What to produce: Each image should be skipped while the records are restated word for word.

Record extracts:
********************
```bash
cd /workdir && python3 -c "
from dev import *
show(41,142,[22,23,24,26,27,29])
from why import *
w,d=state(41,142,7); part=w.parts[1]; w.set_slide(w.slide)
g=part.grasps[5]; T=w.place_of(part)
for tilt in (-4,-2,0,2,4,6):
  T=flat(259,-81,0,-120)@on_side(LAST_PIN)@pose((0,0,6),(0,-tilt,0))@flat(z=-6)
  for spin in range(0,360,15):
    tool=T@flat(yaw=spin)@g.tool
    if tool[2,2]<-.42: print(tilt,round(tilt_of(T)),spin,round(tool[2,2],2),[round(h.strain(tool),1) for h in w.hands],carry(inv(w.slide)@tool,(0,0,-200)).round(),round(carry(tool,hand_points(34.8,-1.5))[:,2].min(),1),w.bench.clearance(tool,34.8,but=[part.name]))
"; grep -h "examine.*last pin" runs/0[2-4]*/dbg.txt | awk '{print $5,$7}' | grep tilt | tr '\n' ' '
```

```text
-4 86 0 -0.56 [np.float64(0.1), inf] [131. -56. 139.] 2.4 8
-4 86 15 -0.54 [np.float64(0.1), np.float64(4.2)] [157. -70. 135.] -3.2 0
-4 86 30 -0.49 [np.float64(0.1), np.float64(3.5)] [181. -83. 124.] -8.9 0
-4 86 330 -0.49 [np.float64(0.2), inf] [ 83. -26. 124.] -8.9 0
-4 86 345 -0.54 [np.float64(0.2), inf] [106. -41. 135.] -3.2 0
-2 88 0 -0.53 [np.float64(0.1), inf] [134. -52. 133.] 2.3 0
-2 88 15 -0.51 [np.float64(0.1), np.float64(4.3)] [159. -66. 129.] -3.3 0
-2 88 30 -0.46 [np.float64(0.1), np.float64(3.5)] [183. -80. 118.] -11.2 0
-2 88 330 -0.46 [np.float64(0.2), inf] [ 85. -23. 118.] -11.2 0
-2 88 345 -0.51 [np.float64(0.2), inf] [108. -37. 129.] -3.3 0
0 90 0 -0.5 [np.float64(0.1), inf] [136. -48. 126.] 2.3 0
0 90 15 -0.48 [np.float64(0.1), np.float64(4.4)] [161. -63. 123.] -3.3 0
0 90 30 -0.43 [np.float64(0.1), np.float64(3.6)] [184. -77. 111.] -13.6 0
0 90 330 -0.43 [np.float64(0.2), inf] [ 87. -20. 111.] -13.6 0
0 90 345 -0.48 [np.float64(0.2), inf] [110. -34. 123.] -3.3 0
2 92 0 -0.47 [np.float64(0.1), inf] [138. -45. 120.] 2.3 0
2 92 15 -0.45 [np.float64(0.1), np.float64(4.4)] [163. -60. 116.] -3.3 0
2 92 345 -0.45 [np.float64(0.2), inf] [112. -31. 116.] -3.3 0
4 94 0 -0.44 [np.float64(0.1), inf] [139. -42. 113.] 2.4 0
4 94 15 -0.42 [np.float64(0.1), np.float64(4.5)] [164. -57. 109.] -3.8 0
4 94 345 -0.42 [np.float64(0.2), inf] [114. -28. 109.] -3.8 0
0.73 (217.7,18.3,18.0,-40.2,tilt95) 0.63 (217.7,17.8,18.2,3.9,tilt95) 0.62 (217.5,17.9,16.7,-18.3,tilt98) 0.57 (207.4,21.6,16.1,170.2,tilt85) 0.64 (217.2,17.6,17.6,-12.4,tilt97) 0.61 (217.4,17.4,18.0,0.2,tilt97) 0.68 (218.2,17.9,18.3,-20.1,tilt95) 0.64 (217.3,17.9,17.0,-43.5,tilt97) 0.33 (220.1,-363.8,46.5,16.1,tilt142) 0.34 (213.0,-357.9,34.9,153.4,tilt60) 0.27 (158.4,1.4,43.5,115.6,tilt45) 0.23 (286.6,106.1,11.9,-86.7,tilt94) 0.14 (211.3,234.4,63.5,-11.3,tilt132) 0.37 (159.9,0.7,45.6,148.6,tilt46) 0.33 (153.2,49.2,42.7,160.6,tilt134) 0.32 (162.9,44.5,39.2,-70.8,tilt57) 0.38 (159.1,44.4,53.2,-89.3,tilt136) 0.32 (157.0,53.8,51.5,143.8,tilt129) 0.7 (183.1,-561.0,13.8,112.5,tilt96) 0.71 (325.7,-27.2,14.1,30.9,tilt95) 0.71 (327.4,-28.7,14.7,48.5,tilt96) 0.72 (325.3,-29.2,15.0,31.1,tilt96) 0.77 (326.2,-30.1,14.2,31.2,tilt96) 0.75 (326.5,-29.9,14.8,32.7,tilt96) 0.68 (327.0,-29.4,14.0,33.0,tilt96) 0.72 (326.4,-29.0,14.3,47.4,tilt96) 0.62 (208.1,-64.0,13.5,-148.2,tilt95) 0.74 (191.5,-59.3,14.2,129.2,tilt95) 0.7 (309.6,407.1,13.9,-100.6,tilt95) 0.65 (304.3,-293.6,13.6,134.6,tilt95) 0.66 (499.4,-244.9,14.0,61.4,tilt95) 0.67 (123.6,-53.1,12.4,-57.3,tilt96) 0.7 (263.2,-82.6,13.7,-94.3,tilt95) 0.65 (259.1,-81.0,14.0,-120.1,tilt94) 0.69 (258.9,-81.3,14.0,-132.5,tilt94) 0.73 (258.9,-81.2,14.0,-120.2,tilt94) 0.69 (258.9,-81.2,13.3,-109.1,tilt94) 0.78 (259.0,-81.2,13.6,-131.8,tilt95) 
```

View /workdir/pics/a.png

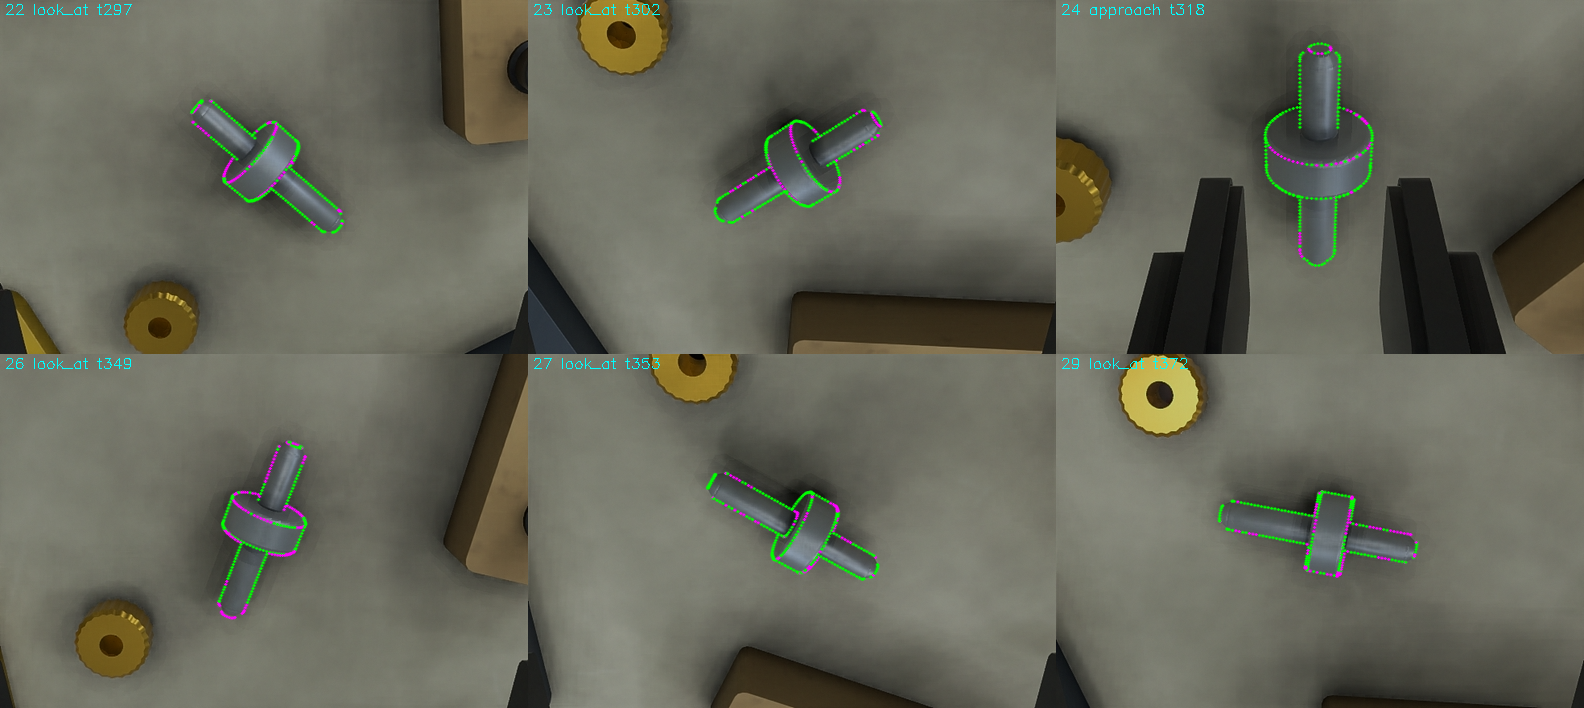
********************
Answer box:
```bash
cd /workdir && python3 -c "
from dev import *
show(41,142,[22,23,24,26,27,29])
from why import *
w,d=state(41,142,7); part=w.parts[1]; w.set_slide(w.slide)
g=part.grasps[5]; T=w.place_of(part)
for tilt in (-4,-2,0,2,4,6):
  T=flat(259,-81,0,-120)@on_side(LAST_PIN)@pose((0,0,6),(0,-tilt,0))@flat(z=-6)
  for spin in range(0,360,15):
    tool=T@flat(yaw=spin)@g.tool
    if tool[2,2]<-.42: print(tilt,round(tilt_of(T)),spin,round(tool[2,2],2),[round(h.strain(tool),1) for h in w.hands],carry(inv(w.slide)@tool,(0,0,-200)).round(),round(carry(tool,hand_points(34.8,-1.5))[:,2].min(),1),w.bench.clearance(tool,34.8,but=[part.name]))
"; grep -h "examine.*last pin" runs/0[2-4]*/dbg.txt | awk '{print $5,$7}' | grep tilt | tr '\n' ' '
```

```text
-4 86 0 -0.56 [np.float64(0.1), inf] [131. -56. 139.] 2.4 8
-4 86 15 -0.54 [np.float64(0.1), np.float64(4.2)] [157. -70. 135.] -3.2 0
-4 86 30 -0.49 [np.float64(0.1), np.float64(3.5)] [181. -83. 124.] -8.9 0
-4 86 330 -0.49 [np.float64(0.2), inf] [ 83. -26. 124.] -8.9 0
-4 86 345 -0.54 [np.float64(0.2), inf] [106. -41. 135.] -3.2 0
-2 88 0 -0.53 [np.float64(0.1), inf] [134. -52. 133.] 2.3 0
-2 88 15 -0.51 [np.float64(0.1), np.float64(4.3)] [159. -66. 129.] -3.3 0
-2 88 30 -0.46 [np.float64(0.1), np.float64(3.5)] [183. -80. 118.] -11.2 0
-2 88 330 -0.46 [np.float64(0.2), inf] [ 85. -23. 118.] -11.2 0
-2 88 345 -0.51 [np.float64(0.2), inf] [108. -37. 129.] -3.3 0
0 90 0 -0.5 [np.float64(0.1), inf] [136. -48. 126.] 2.3 0
0 90 15 -0.48 [np.float64(0.1), np.float64(4.4)] [161. -63. 123.] -3.3 0
0 90 30 -0.43 [np.float64(0.1), np.float64(3.6)] [184. -77. 111.] -13.6 0
0 90 330 -0.43 [np.float64(0.2), inf] [ 87. -20. 111.] -13.6 0
0 90 345 -0.48 [np.float64(0.2), inf] [110. -34. 123.] -3.3 0
2 92 0 -0.47 [np.float64(0.1), inf] [138. -45. 120.] 2.3 0
2 92 15 -0.45 [np.float64(0.1), np.float64(4.4)] [163. -60. 116.] -3.3 0
2 92 345 -0.45 [np.float64(0.2), inf] [112. -31. 116.] -3.3 0
4 94 0 -0.44 [np.float64(0.1), inf] [139. -42. 113.] 2.4 0
4 94 15 -0.42 [np.float64(0.1), np.float64(4.5)] [164. -57. 109.] -3.8 0
4 94 345 -0.42 [np.float64(0.2), inf] [114. -28. 109.] -3.8 0
0.73 (217.7,18.3,18.0,-40.2,tilt95) 0.63 (217.7,17.8,18.2,3.9,tilt95) 0.62 (217.5,17.9,16.7,-18.3,tilt98) 0.57 (207.4,21.6,16.1,170.2,tilt85) 0.64 (217.2,17.6,17.6,-12.4,tilt97) 0.61 (217.4,17.4,18.0,0.2,tilt97) 0.68 (218.2,17.9,18.3,-20.1,tilt95) 0.64 (217.3,17.9,17.0,-43.5,tilt97) 0.33 (220.1,-363.8,46.5,16.1,tilt142) 0.34 (213.0,-357.9,34.9,153.4,tilt60) 0.27 (158.4,1.4,43.5,115.6,tilt45) 0.23 (286.6,106.1,11.9,-86.7,tilt94) 0.14 (211.3,234.4,63.5,-11.3,tilt132) 0.37 (159.9,0.7,45.6,148.6,tilt46) 0.33 (153.2,49.2,42.7,160.6,tilt134) 0.32 (162.9,44.5,39.2,-70.8,tilt57) 0.38 (159.1,44.4,53.2,-89.3,tilt136) 0.32 (157.0,53.8,51.5,143.8,tilt129) 0.7 (183.1,-561.0,13.8,112.5,tilt96) 0.71 (325.7,-27.2,14.1,30.9,tilt95) 0.71 (327.4,-28.7,14.7,48.5,tilt96) 0.72 (325.3,-29.2,15.0,31.1,tilt96) 0.77 (326.2,-30.1,14.2,31.2,tilt96) 0.75 (326.5,-29.9,14.8,32.7,tilt96) 0.68 (327.0,-29.4,14.0,33.0,tilt96) 0.72 (326.4,-29.0,14.3,47.4,tilt96) 0.62 (208.1,-64.0,13.5,-148.2,tilt95) 0.74 (191.5,-59.3,14.2,129.2,tilt95) 0.7 (309.6,407.1,13.9,-100.6,tilt95) 0.65 (304.3,-293.6,13.6,134.6,tilt95) 0.66 (499.4,-244.9,14.0,61.4,tilt95) 0.67 (123.6,-53.1,12.4,-57.3,tilt96) 0.7 (263.2,-82.6,13.7,-94.3,tilt95) 0.65 (259.1,-81.0,14.0,-120.1,tilt94) 0.69 (258.9,-81.3,14.0,-132.5,tilt94) 0.73 (258.9,-81.2,14.0,-120.2,tilt94) 0.69 (258.9,-81.2,13.3,-109.1,tilt94) 0.78 (259.0,-81.2,13.6,-131.8,tilt95) 
```

View /workdir/pics/a.png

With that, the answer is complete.